I felt I had found the rhythm and the timbre that did not risk arousing her from her waking sleep. My hand gently enfolded her shoulder; the movement, if she had abruptly come to herself, could still have been taken for one of friendly familiarity occasioned by the festive evening and the wine.

“Yes, I came home… But maybe for the first time in my life, I wanted to… To forget myself. To forget everything. To let my hair down like a teenager. You know, let it all hang out. Like now, with this kind of silly music and the wine

Her shoulder was gently pressing into my chest, and when she spoke, the physical vibrations from the sound of her voice reverberated within me. Nothing came between our bodies now, apart from her white silk blouse, chaste and old-fashioned in style, and the shadows slowly slipping away from her gaze. My arm eased gently along her shoulder, slid around her waist. Her hair smelled of birch leaves soaked in hot water…

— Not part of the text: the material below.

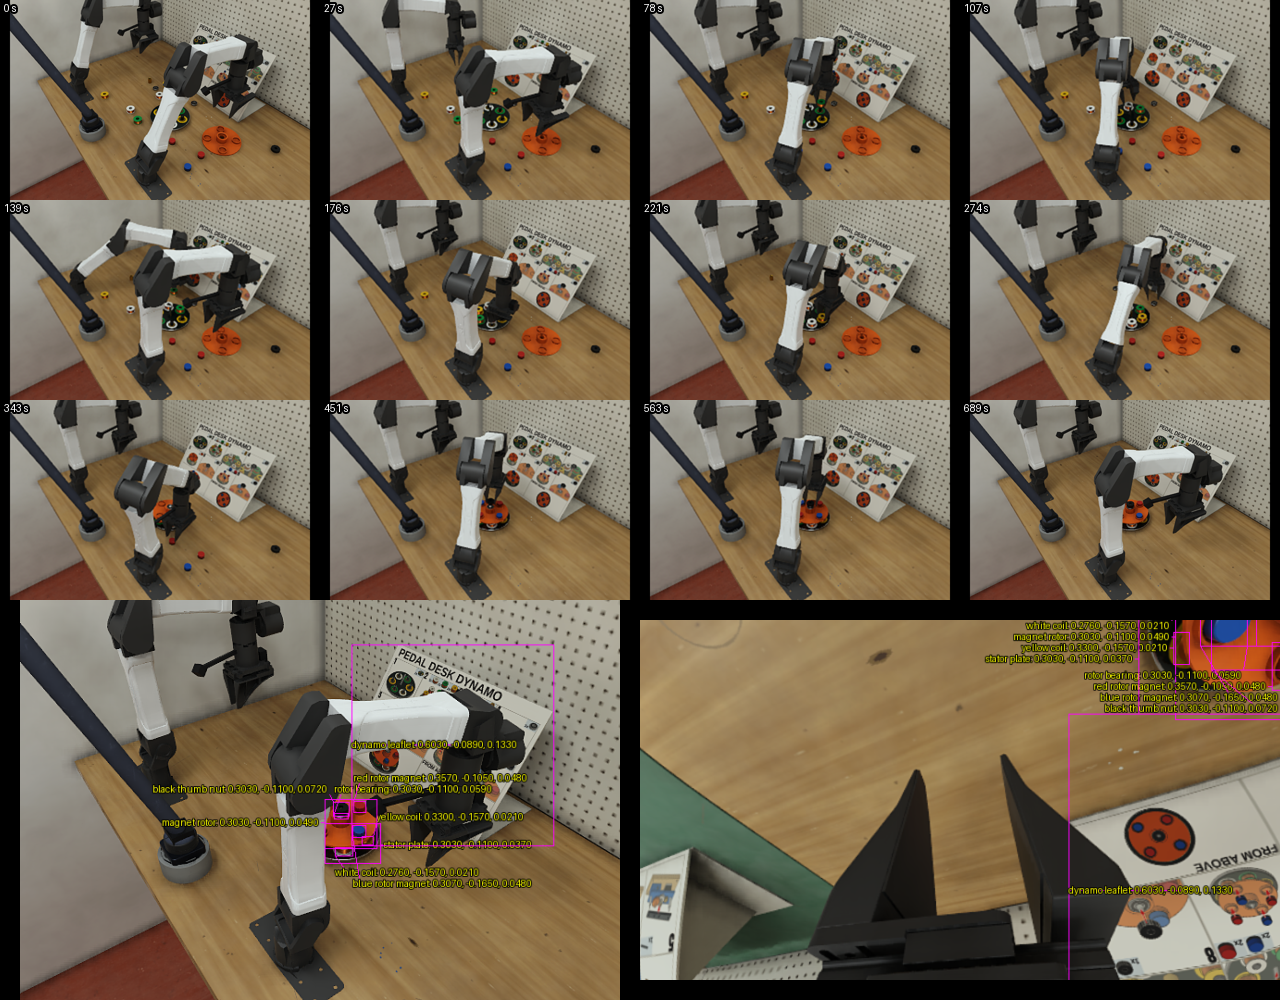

For several seconds we contrived by tacit agreement not to notice the noise. To take it for the insistent tapping of a branch of the sorb apple tree against the window-pane, stirred by the breeze from the White Sea. But there was no wind that night. We moved apart, looked toward the window. Half of a face, stained yellow by the candlelight, was observing us from outside. A little fist, tightly clenched, vibrated against the pane. In the rapid look that passed between us could be sensed our alarm and, above all, the absurdity of this alarm, this dread of a ghost. Vera adjusted her blouse; I went to the door while she felt for her shoes under the table. On the front steps stood Maria, a little bent old woman who lived in the izba next door to the bathhouse.

“Katerina’s sick. Very sick. You need to go see her…”

She said it without looking at me, as if Vera were the only person in the room. Rustic good manners, I thought, backing toward the wall. Accompanied by the old woman, Vera went out, slipping on her raincoat in the street, as country doctors do when awakened in the middle of the night. While putting away the remains of our supper, I told myself with mocking resentment that this intervention by fate (no, Fate!) would doubtless give rise to a thousand interpretations and reflections during Vera’s long nocturnal soliloquies that winter. And I had a fierce desire to challenge this much-vaunted fate, to out-maneuver the guardian angel who had appeared in the guise of a shriveled little old woman.

2

I DID SO THE NEXT DAY by inviting Vera to visit me again, just to show her somewhat playfully that we could easily thwart fortune’s dirty tricks and that time was still on our side. I felt myself all the more within my rights in doing so, since at noon I had seen the local doctor emerging from Katerina’s house. With a sigh of irritation directed at Vera, who was just behind him, he said: “Well, at her age, you know…”What his tone implied was: There you go, gathering up all these ancient ruins with one foot in the grave and I’m supposed to bruise my backside over thirty miles of potholes… I remembered that the priest who came to visit Anna, when she was dying, had displayed exactly the same sullen face.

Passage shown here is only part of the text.